WORTH A LOOK?: **
WHERE: Old Vic
WHEN: 30/4, press night 1/5 runs to 16/6/18
We groaned when Rhys Ifans was cast in the lead here because he had been so unexpectedly right as Scrooge in this venue’s production of A Christmas Carol that we weren’t sure we wanted to see him quite so soon in something else.
- Read on for reasons including why Mood Music must be a nightmare to learn and perform
Ifans withdrew however and is replaced by Ben Chaplin (pictured above) as Bernard an ageing record producer who is rowing with young star Cat (Seána Kerslake is by far the best thing about this) over a writing credit for their collaboration.

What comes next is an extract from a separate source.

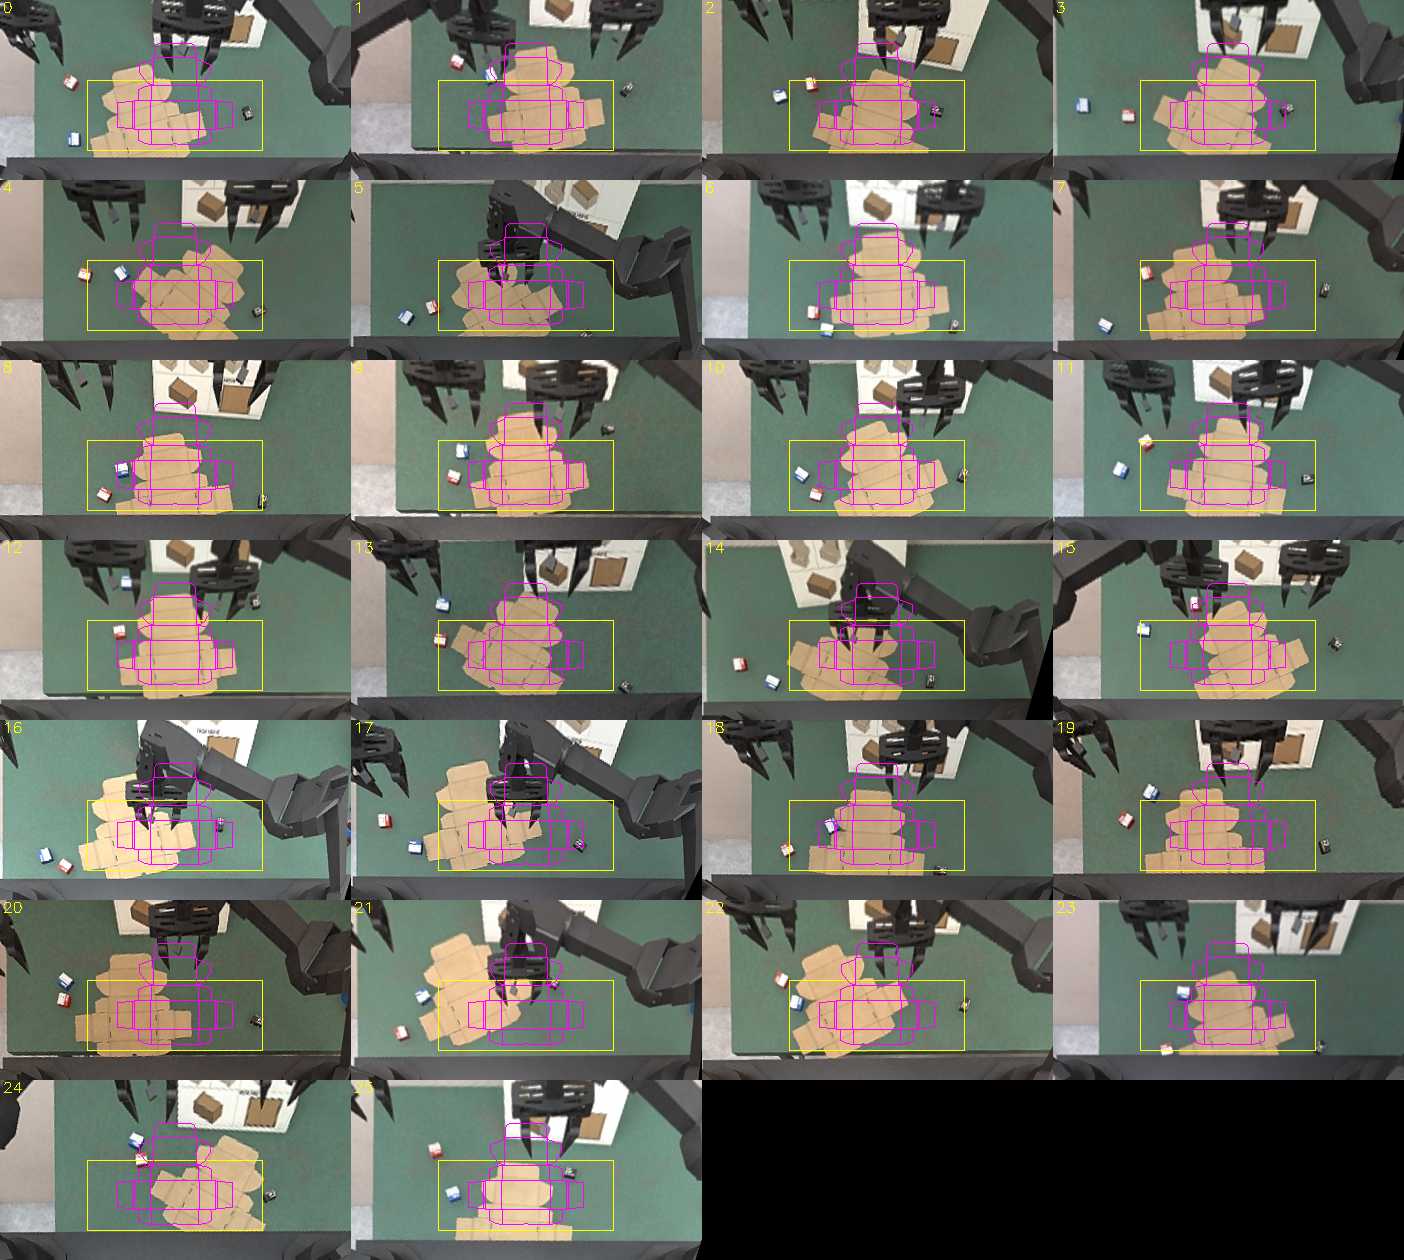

Writer Joe Penhall (Blue/Orange, Sunny Afternoon and TV’s Mindhunter) gives us a masterclass of technical writing with conversations by our protagonists with their lawyers and psychotherapists interweaving.
It must have been a nightmare to learn but what we are presented with at this preview are a series of interlocking conversations, that sometimes run simultaneously but never over each other, which have the beauty of music about them.
Penhall is a former journalist, including a spell writing about music, and certainly has an ear for interesting dialogue as well as the ability to burrow within his subject matter and enable his audience to get to its heart.
The story about a powerful man abusing his relationship with a trusting and talented younger woman is an interesting one for this venue to tell as it comes to terms with revelations about its former Artistic Director Kevin Spacey. The #TimesUp movement will also find much to chew on here as it will with The Writer currently playing at the Almeida.
However, we’re all about the music and Mood Music has curiously little of it. Instead its focus on the legal aspects of the music industry left us a little cold with only the timeliness of the debate and technical prowess of the writing to admire.